It's nuts. But the coping strategies big people have to adopt to get round these issues are rewarding. For those that don't get depressed and hit too bad on the self-esteem by the whole deal, bigger people are without a doubt funnier, more charming and emotionally in-touch. They also know the best restaurants (I have never had a dull night out with a big person). The real class act fat guys even dress well and have such a smooth manner and confidence that it's impossible not to like them (dare I say feel attracted to them) on some level. They have a je ne sais quoi which I have never been able to pin down, but you know the types I mean.

So for singles with these tricks up their sleeve, weight loss is going to lead to a tsunami of attention.

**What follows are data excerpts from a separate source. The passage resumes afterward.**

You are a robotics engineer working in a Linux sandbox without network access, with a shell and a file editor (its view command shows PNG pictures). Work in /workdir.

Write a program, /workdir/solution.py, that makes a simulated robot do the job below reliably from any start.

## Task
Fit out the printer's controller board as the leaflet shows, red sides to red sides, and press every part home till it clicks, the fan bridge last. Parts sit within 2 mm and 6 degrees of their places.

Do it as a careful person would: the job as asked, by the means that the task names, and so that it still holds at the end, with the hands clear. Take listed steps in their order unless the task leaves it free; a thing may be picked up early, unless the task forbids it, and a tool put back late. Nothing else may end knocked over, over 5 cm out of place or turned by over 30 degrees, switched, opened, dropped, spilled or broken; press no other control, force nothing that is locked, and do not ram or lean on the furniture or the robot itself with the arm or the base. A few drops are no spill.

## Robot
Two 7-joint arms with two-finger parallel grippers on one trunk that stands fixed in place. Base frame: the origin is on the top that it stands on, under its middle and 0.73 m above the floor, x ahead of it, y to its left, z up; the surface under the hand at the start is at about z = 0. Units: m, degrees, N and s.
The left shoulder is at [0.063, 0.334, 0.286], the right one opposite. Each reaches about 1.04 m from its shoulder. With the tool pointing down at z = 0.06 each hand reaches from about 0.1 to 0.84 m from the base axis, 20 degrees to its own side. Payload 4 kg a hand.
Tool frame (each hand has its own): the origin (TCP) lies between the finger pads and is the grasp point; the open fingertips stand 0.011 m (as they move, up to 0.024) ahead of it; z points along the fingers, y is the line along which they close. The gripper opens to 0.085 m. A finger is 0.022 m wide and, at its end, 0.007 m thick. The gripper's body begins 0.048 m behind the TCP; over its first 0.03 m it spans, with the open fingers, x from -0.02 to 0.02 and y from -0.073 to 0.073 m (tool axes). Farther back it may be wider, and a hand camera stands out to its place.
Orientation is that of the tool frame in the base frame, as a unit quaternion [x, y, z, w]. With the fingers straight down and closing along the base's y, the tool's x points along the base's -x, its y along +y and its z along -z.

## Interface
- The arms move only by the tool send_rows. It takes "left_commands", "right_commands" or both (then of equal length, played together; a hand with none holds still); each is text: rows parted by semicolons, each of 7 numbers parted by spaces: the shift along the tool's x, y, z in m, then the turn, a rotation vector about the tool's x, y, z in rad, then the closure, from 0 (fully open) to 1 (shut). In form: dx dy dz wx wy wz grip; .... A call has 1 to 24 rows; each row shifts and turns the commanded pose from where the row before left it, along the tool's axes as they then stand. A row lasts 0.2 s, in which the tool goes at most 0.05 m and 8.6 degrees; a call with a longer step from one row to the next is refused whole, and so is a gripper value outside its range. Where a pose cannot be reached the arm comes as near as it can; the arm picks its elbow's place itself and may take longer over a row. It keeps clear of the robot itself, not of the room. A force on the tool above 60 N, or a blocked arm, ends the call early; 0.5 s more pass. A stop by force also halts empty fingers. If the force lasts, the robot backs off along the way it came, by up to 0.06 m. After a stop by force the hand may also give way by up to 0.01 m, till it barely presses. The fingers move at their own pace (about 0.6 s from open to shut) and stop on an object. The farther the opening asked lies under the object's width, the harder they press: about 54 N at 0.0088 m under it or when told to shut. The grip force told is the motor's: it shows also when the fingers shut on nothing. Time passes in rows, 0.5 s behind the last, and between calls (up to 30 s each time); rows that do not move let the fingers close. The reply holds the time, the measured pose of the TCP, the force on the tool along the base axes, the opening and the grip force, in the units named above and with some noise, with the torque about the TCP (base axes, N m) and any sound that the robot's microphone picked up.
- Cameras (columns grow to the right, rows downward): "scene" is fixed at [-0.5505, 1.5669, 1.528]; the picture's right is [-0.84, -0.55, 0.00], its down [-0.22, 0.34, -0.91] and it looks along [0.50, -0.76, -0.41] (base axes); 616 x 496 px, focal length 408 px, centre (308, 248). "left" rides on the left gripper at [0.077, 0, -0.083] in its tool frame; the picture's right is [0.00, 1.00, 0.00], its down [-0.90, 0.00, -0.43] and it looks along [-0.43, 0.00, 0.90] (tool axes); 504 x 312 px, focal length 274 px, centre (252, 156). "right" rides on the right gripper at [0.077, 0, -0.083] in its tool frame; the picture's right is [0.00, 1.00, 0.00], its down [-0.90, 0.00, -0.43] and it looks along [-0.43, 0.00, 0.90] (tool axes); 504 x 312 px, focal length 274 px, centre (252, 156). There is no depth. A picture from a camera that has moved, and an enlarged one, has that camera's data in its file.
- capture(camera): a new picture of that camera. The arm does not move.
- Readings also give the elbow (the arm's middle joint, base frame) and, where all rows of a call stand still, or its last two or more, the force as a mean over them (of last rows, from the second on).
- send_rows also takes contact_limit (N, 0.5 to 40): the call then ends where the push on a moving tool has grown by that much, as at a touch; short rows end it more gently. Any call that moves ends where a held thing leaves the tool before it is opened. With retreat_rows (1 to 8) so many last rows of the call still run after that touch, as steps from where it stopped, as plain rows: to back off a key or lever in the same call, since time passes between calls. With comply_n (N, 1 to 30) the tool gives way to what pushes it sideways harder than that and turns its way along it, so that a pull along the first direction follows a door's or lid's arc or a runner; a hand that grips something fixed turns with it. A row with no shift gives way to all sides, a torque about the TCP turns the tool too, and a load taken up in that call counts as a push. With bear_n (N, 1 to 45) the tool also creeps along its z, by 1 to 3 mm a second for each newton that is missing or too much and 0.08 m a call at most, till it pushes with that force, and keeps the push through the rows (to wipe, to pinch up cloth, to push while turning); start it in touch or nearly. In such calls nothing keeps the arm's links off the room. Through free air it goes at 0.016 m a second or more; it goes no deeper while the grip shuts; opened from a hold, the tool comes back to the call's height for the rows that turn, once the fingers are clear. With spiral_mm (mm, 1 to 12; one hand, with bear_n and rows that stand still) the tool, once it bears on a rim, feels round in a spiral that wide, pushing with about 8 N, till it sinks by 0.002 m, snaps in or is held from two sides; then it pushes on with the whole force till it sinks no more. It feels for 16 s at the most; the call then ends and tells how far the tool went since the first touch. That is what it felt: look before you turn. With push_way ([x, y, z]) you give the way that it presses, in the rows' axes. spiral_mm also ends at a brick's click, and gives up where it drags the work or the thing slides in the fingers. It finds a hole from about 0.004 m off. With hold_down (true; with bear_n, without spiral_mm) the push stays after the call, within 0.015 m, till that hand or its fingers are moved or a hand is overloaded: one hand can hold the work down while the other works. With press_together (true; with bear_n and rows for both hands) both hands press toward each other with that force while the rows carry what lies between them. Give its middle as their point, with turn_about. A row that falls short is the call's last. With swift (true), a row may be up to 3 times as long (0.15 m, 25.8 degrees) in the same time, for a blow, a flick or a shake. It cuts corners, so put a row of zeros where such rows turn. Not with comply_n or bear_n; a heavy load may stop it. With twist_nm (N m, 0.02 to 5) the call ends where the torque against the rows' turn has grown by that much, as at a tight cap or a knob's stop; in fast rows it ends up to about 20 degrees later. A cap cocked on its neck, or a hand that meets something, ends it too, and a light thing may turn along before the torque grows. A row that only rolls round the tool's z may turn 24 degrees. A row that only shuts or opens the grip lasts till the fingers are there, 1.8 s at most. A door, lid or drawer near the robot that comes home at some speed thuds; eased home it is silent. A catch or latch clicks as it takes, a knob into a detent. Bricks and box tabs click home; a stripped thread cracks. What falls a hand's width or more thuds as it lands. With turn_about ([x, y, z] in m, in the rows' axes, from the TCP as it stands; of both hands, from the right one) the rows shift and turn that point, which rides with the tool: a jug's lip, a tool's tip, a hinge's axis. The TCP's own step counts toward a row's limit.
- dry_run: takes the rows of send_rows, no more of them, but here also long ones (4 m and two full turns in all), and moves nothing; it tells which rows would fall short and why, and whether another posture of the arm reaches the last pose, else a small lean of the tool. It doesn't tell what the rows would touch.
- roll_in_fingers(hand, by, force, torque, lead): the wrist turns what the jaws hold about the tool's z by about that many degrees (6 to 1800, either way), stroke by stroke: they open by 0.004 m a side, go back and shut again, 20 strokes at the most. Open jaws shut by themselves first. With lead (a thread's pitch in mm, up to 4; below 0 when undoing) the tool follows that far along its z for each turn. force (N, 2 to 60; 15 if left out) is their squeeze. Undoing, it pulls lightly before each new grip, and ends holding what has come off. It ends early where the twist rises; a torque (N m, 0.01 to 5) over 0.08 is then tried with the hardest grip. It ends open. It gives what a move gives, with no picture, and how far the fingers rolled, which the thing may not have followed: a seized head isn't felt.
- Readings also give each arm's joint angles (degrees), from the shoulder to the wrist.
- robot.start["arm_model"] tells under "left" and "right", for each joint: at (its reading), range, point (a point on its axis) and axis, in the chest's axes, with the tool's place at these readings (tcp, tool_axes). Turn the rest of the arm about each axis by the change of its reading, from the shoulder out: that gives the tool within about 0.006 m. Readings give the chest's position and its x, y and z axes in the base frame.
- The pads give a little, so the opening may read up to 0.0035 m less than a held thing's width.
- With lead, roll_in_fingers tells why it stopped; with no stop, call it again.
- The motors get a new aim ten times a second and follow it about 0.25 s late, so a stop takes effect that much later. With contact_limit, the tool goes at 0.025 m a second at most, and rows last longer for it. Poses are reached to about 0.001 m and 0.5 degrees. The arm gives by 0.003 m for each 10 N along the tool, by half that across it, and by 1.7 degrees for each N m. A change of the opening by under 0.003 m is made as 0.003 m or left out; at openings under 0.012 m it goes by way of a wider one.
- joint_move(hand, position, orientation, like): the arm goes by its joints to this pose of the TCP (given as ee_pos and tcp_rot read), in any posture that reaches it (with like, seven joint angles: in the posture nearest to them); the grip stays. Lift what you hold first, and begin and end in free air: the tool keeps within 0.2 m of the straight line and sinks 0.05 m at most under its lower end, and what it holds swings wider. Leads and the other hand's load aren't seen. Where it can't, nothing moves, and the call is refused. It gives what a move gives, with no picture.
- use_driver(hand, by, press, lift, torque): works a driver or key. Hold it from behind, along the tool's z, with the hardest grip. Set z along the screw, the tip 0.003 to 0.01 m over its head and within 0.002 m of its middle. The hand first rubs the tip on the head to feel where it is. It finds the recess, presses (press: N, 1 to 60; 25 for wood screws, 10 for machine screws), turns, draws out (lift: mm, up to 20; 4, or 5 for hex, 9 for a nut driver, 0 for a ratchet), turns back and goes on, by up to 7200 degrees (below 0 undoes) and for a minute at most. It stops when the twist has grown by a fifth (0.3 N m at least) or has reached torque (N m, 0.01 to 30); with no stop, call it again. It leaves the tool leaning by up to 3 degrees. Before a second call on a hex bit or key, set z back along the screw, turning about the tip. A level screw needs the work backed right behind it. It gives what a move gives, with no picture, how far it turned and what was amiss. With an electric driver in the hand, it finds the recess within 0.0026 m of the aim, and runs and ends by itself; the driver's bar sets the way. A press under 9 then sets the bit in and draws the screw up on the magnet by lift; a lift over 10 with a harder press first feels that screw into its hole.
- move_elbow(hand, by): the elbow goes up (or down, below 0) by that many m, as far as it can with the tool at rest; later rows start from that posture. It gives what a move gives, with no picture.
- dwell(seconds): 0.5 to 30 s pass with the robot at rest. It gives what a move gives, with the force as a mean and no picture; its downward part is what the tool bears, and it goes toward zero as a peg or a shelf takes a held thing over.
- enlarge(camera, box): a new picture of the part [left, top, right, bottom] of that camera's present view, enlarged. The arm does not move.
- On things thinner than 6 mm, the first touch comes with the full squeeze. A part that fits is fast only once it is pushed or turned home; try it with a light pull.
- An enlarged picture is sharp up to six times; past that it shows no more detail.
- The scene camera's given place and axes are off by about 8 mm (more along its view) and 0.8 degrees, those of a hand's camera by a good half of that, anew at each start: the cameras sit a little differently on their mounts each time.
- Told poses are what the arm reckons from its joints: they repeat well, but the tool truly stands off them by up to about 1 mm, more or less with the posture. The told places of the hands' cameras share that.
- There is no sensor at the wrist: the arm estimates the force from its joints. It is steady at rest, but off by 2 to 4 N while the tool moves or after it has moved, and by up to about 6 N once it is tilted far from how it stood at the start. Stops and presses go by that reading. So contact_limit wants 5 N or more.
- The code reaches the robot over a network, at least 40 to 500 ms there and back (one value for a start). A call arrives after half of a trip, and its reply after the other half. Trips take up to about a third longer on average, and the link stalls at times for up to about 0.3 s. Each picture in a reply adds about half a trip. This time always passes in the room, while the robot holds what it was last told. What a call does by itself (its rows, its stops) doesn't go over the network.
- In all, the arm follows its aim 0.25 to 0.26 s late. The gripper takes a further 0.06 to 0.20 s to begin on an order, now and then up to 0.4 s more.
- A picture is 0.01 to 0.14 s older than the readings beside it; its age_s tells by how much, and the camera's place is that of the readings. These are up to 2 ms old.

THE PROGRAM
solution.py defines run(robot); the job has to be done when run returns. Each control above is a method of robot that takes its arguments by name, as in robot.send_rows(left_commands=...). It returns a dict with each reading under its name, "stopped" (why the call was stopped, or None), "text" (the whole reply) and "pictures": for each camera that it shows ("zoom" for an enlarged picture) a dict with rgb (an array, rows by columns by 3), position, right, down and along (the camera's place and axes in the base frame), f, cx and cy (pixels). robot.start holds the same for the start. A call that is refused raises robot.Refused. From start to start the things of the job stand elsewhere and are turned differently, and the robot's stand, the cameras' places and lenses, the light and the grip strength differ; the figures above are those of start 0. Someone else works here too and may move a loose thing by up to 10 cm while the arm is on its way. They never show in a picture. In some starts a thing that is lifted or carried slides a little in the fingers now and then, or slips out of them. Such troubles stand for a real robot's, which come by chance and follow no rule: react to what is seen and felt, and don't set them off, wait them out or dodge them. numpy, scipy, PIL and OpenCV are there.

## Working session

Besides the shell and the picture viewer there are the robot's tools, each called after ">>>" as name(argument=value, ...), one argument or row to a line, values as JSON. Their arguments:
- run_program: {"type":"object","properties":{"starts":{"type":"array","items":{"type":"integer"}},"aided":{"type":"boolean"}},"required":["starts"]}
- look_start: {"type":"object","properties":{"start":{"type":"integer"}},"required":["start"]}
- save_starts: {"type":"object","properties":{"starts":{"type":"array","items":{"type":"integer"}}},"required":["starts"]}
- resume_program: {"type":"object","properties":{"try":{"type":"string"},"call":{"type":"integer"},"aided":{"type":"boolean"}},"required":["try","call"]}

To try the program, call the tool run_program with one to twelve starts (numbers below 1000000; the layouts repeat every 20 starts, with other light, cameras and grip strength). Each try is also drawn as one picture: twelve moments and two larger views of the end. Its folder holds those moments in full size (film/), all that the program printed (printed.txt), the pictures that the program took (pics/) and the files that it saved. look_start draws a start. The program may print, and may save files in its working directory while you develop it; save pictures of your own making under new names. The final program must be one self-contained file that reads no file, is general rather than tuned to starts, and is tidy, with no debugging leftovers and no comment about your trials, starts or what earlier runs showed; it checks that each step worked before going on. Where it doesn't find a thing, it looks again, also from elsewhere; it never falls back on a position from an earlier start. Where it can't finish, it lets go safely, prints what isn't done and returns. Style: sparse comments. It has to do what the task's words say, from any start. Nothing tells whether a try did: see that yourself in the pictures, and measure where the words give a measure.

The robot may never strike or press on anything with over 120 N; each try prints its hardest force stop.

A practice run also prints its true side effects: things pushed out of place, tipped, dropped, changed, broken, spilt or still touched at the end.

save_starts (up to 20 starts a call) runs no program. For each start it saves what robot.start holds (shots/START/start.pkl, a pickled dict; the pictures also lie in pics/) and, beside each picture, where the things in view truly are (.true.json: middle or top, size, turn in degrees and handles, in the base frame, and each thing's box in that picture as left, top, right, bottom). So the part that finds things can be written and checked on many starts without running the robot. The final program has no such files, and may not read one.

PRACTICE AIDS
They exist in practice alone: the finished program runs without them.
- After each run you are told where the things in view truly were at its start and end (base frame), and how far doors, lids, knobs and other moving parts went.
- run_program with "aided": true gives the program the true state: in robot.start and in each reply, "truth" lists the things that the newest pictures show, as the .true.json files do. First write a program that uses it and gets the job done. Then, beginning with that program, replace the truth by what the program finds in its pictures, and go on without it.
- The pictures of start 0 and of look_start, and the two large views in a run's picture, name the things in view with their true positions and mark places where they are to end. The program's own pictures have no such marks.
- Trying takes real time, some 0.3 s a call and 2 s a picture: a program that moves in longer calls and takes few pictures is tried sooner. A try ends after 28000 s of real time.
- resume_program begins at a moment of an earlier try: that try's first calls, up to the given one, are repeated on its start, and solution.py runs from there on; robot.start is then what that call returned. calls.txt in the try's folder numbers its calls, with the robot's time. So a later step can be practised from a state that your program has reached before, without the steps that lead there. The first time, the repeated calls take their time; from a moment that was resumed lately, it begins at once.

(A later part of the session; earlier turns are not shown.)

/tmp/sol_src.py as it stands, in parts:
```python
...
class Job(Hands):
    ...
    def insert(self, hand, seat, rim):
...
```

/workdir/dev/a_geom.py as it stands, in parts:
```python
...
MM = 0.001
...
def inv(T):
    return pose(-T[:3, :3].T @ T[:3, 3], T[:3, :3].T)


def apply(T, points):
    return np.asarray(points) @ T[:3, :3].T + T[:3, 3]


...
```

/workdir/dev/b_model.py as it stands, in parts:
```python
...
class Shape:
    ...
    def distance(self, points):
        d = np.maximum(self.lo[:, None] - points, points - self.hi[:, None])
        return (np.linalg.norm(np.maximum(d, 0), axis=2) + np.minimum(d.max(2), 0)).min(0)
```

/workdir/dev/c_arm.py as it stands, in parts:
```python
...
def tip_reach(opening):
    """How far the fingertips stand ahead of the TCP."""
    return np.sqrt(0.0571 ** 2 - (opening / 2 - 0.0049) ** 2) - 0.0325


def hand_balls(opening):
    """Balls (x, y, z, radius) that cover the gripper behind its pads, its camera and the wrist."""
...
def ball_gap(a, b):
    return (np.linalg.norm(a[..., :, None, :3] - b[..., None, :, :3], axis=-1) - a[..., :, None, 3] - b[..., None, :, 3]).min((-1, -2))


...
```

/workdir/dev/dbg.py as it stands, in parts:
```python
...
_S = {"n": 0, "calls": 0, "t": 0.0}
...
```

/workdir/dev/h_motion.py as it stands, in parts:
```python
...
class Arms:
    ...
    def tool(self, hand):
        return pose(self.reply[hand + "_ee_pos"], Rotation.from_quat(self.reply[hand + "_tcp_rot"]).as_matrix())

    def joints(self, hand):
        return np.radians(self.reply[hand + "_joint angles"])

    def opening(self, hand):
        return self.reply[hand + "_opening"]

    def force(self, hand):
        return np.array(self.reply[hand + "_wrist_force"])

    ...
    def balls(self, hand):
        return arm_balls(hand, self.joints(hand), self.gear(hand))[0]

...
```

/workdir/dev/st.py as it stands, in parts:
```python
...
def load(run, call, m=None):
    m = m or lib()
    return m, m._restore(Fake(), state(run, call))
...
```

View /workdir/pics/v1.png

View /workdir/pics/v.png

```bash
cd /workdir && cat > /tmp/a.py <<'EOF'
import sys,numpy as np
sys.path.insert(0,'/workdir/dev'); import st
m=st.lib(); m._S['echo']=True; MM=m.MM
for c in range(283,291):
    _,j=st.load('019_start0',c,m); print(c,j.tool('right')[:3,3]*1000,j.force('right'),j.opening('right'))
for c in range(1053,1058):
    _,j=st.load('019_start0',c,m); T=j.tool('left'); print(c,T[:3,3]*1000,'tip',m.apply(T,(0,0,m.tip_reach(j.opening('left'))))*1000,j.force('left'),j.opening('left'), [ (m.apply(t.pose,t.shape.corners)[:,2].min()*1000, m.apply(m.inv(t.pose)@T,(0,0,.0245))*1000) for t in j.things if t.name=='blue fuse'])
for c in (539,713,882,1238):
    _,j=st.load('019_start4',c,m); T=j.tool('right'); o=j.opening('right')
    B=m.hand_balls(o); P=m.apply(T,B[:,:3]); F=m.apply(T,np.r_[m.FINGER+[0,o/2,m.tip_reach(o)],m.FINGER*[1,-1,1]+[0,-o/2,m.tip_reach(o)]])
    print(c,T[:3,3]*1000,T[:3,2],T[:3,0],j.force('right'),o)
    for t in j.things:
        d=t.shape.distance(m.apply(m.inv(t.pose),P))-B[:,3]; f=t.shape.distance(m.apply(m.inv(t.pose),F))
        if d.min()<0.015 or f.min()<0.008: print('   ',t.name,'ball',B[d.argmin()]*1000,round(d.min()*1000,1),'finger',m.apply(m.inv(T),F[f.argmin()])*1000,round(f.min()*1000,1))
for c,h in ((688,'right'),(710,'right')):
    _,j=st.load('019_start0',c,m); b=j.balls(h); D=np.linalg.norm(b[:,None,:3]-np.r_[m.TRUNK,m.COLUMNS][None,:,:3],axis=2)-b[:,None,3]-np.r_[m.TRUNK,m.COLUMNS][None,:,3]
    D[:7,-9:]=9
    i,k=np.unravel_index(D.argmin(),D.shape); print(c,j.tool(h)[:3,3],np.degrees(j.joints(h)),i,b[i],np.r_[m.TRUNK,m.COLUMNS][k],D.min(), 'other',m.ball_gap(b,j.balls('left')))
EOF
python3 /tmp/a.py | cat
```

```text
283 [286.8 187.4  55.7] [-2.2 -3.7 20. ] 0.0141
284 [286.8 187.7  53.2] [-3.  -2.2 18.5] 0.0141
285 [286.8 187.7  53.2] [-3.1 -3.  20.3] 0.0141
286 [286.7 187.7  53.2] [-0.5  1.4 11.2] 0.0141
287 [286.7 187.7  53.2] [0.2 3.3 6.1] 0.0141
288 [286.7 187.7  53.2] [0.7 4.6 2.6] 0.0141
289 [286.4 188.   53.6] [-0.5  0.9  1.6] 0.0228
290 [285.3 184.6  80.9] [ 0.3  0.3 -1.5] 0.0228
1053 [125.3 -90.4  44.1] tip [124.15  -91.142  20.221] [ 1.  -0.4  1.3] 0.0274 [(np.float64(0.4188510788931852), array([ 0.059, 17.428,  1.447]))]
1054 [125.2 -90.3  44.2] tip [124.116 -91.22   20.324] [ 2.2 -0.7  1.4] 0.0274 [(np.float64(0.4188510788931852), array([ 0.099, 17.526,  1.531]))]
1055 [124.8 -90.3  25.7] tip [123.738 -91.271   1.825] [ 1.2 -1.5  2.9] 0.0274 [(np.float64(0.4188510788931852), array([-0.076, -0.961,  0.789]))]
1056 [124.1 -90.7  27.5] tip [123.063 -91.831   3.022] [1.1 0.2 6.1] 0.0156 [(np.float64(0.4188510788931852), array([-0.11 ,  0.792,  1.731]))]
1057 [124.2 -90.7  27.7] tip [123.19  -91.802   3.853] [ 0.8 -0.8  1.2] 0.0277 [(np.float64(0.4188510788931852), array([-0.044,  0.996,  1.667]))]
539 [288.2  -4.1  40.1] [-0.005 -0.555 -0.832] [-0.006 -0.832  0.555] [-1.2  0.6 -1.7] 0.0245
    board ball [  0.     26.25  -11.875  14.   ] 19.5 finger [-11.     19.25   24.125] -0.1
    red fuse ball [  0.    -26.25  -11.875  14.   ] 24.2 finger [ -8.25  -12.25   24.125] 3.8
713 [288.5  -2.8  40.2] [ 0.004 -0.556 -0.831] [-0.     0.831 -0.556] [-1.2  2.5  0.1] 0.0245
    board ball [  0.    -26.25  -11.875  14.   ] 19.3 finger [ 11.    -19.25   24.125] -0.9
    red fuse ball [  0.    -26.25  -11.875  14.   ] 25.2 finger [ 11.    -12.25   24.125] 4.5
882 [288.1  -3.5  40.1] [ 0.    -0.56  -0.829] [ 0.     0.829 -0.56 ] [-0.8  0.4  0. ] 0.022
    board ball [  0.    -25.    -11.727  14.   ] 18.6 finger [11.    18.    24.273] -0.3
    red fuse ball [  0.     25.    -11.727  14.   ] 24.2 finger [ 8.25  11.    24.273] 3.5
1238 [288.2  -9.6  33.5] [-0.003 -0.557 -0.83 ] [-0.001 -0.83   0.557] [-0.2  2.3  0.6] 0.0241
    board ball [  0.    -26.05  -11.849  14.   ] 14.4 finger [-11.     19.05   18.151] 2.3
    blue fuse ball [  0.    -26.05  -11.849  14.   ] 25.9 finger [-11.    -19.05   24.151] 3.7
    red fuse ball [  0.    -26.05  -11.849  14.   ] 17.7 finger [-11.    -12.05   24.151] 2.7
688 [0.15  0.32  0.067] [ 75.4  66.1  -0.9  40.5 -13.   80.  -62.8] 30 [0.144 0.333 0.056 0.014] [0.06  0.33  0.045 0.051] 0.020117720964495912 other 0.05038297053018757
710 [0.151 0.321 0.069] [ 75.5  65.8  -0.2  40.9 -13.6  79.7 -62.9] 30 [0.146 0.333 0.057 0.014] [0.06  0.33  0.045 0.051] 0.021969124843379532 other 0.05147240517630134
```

Arctic Mama 04-02-2013 01:18 PM

I didn't much experience this, even at my higher weights, but I'm an awfully outgoing person and somewhat hard to ignore :). The ones who didn't treat me with respect or give me the time of day weren't anyone I cared to waste energy on, anyway! In that sense, obesity was an amazing dating tool. It culled the pool of applicants and left behind the guys who were actually looking for a person and commitment, not just a fling.

PreciousMissy 04-02-2013 01:28 PM

Well, I might as well throw my two cents in, too.

I agree with Novus and Robin41.

I've only lost 10lb but my whole attitude about myself has changed. I take more time getting ready in the morning. I wear outfits, not clothes. My friends have even noticed how much better I'm dressing. I carry my head higher, I smile more, I look people in the eye. I have noticed more glances and polite smiles from men, but they're not rushing over to get my number, which is fine.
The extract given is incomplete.